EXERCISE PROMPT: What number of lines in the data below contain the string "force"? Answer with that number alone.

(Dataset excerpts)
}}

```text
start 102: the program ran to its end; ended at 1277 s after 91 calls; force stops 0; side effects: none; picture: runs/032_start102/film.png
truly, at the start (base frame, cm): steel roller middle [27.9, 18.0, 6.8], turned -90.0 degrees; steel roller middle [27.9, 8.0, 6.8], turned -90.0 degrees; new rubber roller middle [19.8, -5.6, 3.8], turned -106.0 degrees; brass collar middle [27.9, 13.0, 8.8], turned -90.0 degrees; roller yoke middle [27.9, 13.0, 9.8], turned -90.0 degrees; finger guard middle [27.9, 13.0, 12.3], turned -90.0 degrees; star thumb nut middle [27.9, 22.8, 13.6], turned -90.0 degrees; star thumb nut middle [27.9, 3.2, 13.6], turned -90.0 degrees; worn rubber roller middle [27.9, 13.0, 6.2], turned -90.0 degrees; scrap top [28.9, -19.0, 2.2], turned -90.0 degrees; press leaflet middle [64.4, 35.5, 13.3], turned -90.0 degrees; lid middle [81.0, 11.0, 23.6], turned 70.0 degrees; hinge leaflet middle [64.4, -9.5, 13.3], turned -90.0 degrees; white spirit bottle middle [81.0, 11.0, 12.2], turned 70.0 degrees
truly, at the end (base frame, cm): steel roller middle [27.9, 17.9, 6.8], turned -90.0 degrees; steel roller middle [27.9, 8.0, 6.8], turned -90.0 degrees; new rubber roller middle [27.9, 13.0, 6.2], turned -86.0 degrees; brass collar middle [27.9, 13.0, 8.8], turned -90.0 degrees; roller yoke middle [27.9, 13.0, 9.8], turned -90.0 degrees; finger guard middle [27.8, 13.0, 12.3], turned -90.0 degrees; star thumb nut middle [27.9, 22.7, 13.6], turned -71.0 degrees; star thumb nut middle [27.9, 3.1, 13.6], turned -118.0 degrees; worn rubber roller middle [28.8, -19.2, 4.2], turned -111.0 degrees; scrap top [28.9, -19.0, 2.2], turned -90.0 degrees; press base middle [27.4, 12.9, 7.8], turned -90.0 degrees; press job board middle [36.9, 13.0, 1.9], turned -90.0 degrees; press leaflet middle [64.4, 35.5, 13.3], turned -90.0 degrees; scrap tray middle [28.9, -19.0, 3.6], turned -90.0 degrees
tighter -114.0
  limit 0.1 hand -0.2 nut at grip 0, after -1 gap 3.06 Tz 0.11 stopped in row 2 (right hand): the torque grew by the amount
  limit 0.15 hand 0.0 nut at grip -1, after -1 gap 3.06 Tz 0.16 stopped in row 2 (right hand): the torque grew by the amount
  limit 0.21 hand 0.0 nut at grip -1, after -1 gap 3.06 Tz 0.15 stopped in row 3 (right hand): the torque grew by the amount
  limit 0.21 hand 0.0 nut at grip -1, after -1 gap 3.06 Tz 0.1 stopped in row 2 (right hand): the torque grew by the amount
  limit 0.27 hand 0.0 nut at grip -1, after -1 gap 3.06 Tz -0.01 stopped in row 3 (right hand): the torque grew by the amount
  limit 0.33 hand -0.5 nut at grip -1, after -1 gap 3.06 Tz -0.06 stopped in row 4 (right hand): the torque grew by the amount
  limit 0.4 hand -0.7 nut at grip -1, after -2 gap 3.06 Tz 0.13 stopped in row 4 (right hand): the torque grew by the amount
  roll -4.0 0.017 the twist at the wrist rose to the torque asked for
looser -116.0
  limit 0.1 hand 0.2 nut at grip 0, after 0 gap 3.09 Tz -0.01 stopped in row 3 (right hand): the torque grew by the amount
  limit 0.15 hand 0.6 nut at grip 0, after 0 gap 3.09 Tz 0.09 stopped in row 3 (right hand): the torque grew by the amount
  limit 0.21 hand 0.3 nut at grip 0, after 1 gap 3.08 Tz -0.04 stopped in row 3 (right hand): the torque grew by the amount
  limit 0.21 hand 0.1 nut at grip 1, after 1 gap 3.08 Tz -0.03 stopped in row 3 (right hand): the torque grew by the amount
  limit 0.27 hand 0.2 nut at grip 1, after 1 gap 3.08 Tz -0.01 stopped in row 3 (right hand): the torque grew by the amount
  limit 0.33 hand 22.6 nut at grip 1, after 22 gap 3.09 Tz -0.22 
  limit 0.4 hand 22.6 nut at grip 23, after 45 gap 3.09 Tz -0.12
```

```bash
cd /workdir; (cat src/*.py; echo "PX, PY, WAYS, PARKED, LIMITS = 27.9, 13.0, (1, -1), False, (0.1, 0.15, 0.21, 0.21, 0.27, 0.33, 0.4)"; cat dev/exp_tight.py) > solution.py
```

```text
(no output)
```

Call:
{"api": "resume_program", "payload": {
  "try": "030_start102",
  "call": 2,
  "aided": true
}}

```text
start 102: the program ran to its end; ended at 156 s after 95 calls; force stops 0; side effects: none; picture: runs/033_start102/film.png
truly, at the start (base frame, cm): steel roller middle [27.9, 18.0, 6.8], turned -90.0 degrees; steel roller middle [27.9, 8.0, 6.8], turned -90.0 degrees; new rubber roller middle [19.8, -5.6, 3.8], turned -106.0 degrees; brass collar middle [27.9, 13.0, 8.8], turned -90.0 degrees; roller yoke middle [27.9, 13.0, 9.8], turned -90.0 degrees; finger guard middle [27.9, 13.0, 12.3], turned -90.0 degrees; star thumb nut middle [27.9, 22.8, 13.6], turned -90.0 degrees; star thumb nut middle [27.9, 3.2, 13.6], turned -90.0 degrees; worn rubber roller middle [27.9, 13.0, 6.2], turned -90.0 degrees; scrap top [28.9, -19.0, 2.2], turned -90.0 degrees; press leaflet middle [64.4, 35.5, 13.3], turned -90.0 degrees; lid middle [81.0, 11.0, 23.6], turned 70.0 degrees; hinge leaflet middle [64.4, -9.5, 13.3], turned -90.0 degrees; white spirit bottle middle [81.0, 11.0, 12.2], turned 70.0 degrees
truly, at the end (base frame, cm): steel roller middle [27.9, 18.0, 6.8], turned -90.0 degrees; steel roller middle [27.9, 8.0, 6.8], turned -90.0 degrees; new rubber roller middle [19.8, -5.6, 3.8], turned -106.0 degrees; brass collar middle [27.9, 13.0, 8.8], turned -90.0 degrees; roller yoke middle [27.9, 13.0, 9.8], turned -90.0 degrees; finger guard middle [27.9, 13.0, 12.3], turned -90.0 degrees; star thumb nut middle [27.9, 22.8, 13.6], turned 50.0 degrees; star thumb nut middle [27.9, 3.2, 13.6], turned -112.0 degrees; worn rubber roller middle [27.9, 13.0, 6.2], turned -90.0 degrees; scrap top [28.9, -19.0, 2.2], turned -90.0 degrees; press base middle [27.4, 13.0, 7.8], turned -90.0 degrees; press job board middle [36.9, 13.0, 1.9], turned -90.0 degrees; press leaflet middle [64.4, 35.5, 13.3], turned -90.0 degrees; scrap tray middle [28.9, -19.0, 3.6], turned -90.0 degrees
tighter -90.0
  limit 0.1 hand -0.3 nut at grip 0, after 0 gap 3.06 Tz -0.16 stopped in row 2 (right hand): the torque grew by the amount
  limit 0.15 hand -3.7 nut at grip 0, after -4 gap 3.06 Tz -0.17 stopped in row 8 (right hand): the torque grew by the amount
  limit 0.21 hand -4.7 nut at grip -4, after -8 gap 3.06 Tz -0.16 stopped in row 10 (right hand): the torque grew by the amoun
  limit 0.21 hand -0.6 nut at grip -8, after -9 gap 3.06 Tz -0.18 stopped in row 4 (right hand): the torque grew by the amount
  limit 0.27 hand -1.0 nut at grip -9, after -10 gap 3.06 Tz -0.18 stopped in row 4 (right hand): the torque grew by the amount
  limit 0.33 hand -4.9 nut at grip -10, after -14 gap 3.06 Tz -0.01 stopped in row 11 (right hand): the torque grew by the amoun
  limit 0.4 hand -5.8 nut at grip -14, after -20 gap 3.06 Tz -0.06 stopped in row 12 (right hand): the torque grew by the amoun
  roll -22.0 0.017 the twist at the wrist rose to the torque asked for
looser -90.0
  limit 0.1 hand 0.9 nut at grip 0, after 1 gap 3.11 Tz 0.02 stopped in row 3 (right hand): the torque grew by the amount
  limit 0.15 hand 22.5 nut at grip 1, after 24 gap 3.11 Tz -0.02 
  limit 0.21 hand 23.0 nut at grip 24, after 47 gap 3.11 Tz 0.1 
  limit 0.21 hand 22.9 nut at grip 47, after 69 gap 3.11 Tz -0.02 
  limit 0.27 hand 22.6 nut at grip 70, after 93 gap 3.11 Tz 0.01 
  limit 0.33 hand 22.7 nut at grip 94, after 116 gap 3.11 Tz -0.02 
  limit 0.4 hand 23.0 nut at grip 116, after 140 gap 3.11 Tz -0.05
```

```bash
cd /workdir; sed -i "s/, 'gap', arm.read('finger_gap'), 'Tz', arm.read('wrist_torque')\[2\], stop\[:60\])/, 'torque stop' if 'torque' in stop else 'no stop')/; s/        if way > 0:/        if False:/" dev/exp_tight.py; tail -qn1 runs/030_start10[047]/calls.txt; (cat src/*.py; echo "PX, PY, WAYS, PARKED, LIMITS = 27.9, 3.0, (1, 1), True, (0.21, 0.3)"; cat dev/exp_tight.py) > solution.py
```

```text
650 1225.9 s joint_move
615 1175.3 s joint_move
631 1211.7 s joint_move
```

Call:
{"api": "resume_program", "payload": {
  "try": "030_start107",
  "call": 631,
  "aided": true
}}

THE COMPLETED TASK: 2